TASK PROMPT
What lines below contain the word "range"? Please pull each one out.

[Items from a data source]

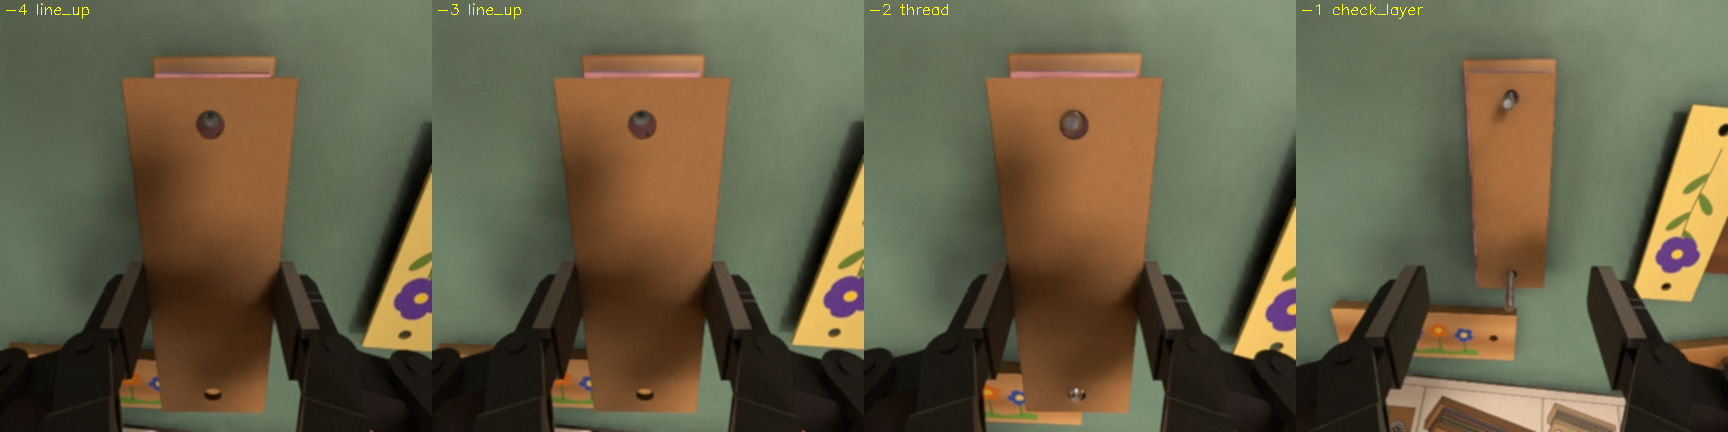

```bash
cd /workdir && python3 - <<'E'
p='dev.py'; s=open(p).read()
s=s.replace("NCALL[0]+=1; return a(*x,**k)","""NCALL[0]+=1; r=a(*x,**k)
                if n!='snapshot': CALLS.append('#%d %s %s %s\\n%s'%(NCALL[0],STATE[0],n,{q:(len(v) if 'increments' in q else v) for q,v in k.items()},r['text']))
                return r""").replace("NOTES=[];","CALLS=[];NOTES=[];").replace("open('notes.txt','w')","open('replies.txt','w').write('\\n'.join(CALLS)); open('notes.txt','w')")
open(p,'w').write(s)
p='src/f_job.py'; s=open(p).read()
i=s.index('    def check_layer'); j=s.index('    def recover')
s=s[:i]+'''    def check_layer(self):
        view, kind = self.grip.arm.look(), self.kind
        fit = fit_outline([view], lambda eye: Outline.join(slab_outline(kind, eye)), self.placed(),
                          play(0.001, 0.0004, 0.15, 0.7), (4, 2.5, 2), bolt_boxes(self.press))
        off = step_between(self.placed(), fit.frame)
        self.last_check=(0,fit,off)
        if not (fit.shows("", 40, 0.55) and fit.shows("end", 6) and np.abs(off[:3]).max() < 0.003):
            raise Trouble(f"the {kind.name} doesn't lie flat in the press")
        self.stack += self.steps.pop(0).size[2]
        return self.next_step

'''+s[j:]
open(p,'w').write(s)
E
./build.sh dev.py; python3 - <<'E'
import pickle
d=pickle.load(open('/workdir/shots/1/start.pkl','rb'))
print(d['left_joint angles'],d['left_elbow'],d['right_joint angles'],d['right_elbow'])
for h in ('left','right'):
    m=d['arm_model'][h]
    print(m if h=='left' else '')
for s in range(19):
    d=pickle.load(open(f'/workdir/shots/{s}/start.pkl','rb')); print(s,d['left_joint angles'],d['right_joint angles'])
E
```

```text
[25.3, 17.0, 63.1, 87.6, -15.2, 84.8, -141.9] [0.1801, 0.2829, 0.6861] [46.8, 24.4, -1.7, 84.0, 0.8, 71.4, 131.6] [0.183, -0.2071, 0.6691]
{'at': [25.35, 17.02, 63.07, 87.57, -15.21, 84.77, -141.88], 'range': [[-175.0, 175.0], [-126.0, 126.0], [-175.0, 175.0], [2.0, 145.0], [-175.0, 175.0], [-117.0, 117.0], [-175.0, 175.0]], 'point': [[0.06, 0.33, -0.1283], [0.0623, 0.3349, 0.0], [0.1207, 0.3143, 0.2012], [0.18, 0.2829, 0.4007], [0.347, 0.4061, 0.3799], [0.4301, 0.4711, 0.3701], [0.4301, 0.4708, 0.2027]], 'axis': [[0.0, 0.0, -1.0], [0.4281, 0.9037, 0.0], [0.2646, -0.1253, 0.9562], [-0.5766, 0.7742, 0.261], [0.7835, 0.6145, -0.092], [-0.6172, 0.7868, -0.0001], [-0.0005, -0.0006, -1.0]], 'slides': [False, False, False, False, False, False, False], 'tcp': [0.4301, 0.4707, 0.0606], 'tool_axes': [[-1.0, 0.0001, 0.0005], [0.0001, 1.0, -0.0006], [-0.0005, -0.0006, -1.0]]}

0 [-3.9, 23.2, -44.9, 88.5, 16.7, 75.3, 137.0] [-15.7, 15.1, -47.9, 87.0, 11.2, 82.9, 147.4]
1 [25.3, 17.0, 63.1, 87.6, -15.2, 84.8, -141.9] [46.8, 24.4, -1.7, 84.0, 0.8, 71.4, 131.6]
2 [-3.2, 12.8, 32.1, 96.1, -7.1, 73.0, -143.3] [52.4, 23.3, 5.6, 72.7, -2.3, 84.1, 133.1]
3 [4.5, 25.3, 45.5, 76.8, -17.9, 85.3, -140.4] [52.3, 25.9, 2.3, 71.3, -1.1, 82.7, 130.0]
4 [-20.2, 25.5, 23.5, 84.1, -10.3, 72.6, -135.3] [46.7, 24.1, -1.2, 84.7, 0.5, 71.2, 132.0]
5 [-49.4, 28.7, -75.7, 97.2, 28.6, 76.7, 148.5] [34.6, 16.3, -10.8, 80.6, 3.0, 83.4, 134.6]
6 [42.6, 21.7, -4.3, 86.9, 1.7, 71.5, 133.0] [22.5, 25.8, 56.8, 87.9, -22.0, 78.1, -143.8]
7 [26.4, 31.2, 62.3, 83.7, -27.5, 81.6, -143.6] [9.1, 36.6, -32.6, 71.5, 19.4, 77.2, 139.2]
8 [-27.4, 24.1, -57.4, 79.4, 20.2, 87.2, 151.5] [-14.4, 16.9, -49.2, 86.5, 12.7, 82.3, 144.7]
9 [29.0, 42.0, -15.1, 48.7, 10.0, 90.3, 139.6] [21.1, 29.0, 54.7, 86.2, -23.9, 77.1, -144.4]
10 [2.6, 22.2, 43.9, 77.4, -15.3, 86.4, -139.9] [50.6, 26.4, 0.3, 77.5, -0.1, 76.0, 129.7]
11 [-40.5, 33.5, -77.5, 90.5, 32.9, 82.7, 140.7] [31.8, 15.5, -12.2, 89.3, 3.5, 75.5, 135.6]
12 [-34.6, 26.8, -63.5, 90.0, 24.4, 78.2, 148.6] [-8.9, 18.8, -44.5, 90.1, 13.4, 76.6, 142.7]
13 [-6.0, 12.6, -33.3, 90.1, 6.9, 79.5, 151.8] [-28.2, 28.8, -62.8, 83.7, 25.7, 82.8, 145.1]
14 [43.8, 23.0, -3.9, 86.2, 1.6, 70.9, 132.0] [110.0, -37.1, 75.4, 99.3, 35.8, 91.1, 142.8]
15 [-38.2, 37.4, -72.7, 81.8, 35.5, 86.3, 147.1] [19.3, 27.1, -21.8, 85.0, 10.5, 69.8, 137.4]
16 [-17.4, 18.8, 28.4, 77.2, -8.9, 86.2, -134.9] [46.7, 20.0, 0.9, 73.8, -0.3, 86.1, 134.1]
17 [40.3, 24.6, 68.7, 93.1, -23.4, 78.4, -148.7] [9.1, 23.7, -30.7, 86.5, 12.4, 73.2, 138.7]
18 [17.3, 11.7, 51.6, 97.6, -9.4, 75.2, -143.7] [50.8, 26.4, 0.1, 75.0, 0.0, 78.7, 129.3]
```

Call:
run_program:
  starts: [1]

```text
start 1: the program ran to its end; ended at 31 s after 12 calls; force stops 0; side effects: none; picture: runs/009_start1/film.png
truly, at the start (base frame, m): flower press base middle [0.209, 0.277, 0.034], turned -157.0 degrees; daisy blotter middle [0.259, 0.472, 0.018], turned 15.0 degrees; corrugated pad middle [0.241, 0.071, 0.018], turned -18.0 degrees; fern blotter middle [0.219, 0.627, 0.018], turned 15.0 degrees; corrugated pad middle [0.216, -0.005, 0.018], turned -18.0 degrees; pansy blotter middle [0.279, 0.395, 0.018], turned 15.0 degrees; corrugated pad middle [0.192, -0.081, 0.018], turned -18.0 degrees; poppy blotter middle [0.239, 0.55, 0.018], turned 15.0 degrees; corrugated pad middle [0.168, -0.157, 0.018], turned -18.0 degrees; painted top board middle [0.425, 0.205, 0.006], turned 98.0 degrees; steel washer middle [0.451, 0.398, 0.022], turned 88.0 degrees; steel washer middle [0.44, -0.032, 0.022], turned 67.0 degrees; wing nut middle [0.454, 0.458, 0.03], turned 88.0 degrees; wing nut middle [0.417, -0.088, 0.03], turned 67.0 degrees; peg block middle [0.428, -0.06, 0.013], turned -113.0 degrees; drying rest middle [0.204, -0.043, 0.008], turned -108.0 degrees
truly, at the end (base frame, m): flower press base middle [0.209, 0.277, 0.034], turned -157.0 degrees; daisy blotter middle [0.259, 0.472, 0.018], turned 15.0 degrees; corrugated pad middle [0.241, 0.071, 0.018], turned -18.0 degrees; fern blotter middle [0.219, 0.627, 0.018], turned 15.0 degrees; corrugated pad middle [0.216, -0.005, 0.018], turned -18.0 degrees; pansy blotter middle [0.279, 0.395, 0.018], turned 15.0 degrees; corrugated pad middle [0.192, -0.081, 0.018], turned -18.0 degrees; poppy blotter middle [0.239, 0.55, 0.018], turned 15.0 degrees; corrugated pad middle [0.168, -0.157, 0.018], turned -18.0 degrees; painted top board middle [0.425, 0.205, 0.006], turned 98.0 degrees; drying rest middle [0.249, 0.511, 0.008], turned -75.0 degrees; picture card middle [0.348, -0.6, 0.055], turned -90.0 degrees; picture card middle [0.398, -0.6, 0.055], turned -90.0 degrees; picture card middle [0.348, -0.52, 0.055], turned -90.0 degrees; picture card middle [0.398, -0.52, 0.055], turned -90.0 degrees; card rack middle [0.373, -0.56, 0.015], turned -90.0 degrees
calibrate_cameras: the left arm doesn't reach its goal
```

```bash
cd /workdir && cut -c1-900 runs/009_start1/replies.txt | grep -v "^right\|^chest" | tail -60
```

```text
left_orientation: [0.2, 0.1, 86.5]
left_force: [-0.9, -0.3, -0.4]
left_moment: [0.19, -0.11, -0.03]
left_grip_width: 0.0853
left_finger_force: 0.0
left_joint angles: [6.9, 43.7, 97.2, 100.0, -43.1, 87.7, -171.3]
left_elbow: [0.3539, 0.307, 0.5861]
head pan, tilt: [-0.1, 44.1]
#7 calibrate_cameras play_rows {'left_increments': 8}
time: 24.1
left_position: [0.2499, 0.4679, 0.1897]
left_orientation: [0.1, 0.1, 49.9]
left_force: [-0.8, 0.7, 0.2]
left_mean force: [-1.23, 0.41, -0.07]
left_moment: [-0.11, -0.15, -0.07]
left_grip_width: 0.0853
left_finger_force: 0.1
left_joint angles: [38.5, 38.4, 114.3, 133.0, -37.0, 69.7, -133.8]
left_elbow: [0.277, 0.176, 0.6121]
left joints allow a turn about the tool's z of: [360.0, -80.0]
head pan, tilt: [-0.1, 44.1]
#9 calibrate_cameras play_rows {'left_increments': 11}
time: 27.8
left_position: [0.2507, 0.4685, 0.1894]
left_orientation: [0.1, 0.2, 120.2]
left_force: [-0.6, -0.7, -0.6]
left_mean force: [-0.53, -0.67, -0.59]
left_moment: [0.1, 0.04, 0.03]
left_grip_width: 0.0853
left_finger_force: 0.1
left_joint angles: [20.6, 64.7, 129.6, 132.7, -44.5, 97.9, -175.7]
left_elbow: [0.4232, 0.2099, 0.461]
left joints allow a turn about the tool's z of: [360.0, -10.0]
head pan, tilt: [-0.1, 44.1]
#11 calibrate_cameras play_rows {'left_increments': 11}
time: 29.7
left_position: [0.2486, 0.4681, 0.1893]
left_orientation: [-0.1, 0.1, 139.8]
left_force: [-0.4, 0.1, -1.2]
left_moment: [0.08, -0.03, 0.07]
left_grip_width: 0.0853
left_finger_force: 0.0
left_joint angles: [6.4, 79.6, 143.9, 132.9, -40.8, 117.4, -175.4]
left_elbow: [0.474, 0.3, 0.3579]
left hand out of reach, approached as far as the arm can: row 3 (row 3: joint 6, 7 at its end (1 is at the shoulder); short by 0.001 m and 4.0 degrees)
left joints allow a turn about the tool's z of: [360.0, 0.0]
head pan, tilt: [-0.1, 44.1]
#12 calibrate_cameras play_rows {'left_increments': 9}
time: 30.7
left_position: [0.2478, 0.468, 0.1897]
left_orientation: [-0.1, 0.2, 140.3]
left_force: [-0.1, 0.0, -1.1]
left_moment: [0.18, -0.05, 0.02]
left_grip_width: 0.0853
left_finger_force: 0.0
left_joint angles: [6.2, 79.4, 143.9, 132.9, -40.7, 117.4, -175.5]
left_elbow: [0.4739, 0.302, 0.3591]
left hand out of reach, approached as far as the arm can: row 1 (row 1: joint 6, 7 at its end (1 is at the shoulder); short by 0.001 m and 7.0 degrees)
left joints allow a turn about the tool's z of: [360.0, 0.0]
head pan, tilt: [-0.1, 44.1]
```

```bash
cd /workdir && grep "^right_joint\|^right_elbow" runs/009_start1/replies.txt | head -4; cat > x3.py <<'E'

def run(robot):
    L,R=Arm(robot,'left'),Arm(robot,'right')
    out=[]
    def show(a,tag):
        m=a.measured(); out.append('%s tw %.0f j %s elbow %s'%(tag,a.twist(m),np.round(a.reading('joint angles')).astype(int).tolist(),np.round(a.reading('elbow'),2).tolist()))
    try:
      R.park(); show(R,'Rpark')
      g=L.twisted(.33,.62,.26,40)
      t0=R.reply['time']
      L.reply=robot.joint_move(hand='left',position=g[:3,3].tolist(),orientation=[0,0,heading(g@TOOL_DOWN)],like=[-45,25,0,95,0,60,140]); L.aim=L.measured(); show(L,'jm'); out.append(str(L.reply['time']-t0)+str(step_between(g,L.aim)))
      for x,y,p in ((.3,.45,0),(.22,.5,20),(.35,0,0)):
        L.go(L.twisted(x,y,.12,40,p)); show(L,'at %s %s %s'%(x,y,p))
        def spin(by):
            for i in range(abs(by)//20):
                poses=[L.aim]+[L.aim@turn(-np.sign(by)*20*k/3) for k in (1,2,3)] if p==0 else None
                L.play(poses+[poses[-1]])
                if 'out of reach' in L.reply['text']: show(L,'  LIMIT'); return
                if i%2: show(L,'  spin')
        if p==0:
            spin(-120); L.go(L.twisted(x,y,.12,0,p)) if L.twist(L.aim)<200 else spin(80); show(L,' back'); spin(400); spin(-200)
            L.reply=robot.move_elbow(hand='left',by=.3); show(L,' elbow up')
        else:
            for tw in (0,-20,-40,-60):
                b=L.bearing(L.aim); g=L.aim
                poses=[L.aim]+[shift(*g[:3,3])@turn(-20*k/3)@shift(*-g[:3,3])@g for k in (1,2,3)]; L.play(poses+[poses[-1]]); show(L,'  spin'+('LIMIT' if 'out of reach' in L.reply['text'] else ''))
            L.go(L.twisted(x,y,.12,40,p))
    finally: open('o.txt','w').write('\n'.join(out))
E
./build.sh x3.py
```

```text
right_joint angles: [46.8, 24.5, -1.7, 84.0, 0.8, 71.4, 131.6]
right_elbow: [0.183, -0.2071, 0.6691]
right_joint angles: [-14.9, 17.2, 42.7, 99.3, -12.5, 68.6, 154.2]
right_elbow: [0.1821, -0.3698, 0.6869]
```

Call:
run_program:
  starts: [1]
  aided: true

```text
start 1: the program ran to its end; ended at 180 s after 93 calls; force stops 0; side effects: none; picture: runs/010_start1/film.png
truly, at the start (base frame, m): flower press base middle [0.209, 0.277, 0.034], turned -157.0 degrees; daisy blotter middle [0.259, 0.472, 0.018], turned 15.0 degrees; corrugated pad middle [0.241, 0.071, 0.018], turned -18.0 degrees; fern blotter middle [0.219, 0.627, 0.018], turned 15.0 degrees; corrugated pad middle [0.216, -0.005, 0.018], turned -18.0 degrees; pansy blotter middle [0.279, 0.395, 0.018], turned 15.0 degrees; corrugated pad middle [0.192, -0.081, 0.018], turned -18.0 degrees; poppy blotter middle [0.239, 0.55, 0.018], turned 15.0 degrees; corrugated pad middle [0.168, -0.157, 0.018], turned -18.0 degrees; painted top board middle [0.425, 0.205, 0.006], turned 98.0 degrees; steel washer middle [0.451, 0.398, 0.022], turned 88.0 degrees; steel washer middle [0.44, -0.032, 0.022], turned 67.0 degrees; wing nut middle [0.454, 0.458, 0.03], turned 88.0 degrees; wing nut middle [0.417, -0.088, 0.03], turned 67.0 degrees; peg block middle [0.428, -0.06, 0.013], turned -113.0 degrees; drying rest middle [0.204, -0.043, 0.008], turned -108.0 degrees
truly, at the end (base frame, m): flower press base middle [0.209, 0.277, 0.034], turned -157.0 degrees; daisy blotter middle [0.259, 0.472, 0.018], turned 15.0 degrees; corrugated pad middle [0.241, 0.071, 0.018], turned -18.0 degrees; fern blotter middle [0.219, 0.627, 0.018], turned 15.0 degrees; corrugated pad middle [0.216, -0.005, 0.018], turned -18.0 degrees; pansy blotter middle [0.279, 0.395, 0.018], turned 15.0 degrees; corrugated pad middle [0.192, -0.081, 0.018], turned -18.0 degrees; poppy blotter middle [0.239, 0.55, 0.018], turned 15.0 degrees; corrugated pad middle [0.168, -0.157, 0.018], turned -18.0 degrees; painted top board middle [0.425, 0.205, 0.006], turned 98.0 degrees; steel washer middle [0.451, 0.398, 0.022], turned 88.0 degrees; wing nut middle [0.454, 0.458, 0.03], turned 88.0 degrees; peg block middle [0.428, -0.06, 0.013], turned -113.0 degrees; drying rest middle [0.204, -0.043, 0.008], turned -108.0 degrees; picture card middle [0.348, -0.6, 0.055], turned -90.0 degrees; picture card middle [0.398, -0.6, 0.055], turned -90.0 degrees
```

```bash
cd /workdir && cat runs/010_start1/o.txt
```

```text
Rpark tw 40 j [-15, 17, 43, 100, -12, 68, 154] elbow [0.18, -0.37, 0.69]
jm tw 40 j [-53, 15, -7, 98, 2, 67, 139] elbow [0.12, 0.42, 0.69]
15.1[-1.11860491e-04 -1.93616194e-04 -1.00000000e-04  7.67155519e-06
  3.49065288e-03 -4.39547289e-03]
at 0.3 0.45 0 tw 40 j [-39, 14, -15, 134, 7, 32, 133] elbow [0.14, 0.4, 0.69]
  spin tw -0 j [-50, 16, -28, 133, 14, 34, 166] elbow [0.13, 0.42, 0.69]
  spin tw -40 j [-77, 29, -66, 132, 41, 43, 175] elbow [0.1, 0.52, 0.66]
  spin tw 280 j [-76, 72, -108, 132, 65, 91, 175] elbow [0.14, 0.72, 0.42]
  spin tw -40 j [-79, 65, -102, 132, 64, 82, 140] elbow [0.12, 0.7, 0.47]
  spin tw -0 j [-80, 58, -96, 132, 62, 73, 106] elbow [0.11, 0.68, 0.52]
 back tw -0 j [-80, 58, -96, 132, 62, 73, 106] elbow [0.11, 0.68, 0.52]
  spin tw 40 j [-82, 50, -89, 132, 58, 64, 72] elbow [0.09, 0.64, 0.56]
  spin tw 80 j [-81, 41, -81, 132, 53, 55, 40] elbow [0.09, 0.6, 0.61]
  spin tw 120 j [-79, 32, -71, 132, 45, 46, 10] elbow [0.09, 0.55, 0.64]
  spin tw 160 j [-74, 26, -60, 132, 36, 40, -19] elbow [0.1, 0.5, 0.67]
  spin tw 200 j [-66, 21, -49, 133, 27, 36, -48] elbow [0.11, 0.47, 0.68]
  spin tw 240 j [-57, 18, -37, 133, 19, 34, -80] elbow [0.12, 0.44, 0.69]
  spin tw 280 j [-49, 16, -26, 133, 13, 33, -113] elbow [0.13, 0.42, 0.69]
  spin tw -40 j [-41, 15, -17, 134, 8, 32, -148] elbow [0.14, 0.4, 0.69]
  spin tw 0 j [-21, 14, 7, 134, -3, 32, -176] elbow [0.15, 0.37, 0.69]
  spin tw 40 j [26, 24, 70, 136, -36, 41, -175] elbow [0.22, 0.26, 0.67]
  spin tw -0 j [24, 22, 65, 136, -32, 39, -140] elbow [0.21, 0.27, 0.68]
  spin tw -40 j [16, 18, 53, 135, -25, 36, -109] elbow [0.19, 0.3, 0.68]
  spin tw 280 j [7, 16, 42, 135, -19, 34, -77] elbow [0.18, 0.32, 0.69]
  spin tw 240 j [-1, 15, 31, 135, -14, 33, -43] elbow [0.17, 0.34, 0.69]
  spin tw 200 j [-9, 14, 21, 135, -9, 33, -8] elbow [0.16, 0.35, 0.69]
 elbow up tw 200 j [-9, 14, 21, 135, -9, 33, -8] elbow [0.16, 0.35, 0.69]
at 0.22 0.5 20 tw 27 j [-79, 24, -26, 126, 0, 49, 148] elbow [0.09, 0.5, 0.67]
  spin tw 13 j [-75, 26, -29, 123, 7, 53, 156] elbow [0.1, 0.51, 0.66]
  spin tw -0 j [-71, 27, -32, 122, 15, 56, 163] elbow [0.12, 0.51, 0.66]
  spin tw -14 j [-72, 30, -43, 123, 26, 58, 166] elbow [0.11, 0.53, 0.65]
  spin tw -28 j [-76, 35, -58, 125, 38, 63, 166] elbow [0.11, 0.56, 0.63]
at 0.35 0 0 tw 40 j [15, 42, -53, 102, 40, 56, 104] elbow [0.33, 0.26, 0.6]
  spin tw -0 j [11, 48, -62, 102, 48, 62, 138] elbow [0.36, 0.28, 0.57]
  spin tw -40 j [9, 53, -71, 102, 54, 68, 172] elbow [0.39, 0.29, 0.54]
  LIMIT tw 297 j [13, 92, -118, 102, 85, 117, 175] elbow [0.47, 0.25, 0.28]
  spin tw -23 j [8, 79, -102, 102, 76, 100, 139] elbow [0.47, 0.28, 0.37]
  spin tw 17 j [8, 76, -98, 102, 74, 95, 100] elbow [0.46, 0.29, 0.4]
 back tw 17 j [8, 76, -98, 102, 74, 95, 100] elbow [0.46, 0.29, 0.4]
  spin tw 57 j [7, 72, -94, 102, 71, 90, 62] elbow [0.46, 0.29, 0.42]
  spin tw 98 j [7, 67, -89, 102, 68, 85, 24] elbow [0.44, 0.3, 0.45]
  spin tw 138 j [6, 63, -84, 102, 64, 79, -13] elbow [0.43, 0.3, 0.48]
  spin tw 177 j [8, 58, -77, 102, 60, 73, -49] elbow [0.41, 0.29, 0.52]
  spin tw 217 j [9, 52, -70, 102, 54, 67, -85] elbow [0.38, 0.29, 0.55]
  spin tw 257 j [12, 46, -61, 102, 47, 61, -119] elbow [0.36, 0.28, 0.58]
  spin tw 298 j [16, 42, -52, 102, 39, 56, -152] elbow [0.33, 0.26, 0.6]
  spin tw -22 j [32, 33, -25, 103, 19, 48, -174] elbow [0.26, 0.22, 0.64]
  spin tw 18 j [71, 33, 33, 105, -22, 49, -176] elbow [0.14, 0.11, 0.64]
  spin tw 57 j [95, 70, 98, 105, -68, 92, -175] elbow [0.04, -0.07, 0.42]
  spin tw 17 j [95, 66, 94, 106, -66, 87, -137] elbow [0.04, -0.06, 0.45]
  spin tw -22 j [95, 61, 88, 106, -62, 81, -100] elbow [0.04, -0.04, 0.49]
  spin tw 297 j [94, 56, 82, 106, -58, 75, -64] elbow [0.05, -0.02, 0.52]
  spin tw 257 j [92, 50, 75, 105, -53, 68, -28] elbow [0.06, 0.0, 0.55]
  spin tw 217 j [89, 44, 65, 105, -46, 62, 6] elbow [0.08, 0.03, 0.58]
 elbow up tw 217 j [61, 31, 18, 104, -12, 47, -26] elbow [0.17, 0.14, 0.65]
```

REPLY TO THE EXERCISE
for s in range(19):
{'at': [25.35, 17.02, 63.07, 87.57, -15.21, 84.77, -141.88], 'range': [[-175.0, 175.0], [-126.0, 126.0], [-175.0, 175.0], [2.0, 145.0], [-175.0, 175.0], [-117.0, 117.0], [-175.0, 175.0]], 'point': [[0.06, 0.33, -0.1283], [0.0623, 0.3349, 0.0], [0.1207, 0.3143, 0.2012], [0.18, 0.2829, 0.4007], [0.347, 0.4061, 0.3799], [0.4301, 0.4711, 0.3701], [0.4301, 0.4708, 0.2027]], 'axis': [[0.0, 0.0, -1.0], [0.4281, 0.9037, 0.0], [0.2646, -0.1253, 0.9562], [-0.5766, 0.7742, 0.261], [0.7835, 0.6145, -0.092], [-0.6172, 0.7868, -0.0001], [-0.0005, -0.0006, -1.0]], 'slides': [False, False, False, False, False, False, False], 'tcp': [0.4301, 0.4707, 0.0606], 'tool_axes': [[-1.0, 0.0001, 0.0005], [0.0001, 1.0, -0.0006], [-0.0005, -0.0006, -1.0]]}
            for i in range(abs(by)//20):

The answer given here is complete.